Karin Rosander, a spokeswoman for Sweden's Prosecution Authority, confirmed earlier that Saturday was the expected deadline for Assange's surrender.

UK police say Assange is in violation of his bail by staying at the embassy, and that ignoring the notice to turn himself in is a further violation. However, they are unable to enter the embassy under diplomatic protocol.

London's Metropolitan Police had declined to comment on whether any action would be taken Saturday.

Assange is seeking to avoid being sent to Sweden over claims of rape and sexual molestation. He has been arrested in absentia, Swedish prosecutors have said.

He was arrested in Britain in 2010 because Swedish authorities wanted to question him about the allegations, which he denies. His bail conditions included staying every night at the home of a supporter outside of London.

Two women have accused Assange of sexually assaulting them in August 2010, when he was visiting Sweden in connection with a WikiLeaks release of internal U.S. military documents. He was arrested in Britain that December and has been fighting extradition ever since, saying the allegations are retribution for his organization's disclosure of American secrets.

Susan Benn, of the Julian Assange defense fund, said on June 29 that Assange would not honor a notice served to him by British police a day earlier requiring him to turn himself in to authorities.

Benn said the United States had empaneled a grand jury in its goal to press charges against Assange.
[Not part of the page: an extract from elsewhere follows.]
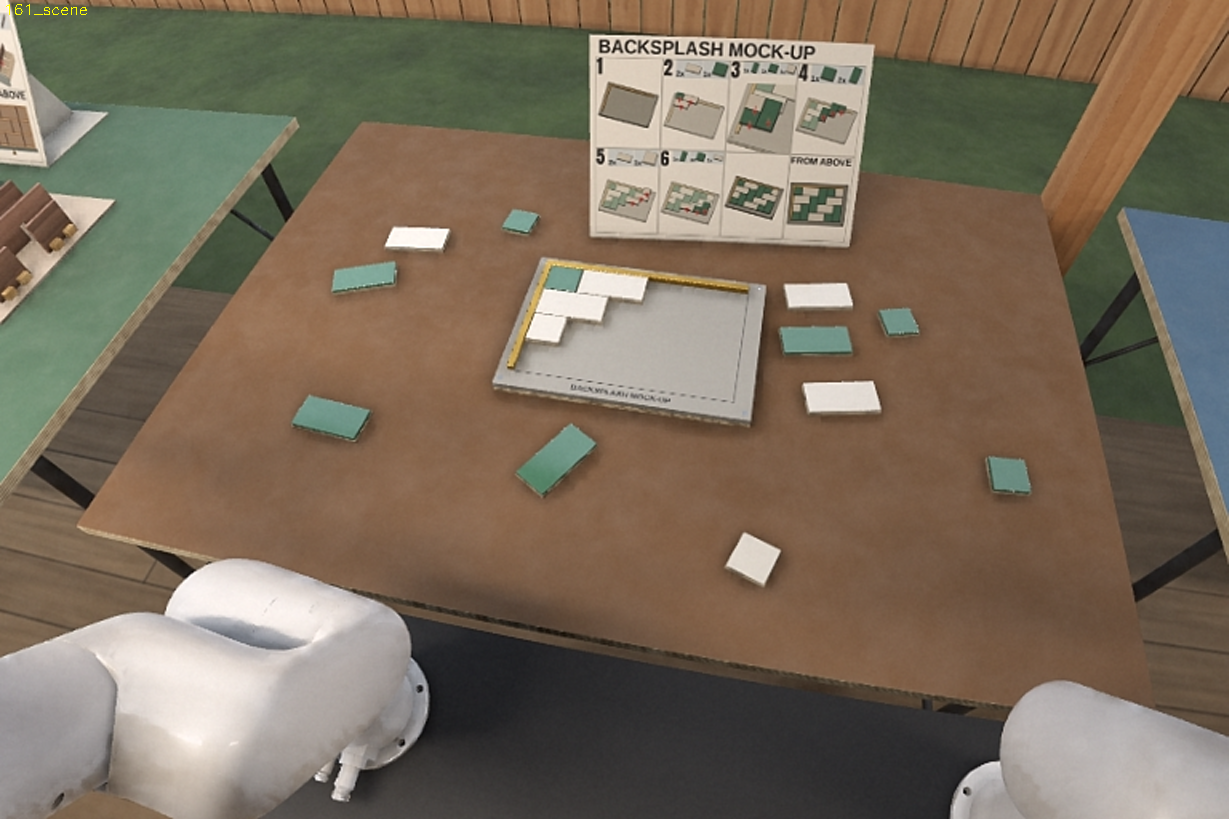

Turning himself in would have started a process that would end with Assange being extradited to the United States, she said.

WikiLeaks, which facilitates the anonymous leaking of secret information, has published about 250,000 confidential U.S. diplomatic cables, causing embarrassment to the government and others. It also has published hundreds of thousands of classified U.S. documents relating to the conflicts in Iraq and Afghanistan.

Assange sought refuge at the embassy five days after the Supreme Court of the United Kingdom dismissed a bid to reopen his appeal of the decision to send him to Sweden -- his last option in British courts.

It is unclear when Ecuador will make a decision on Assange's asylum request.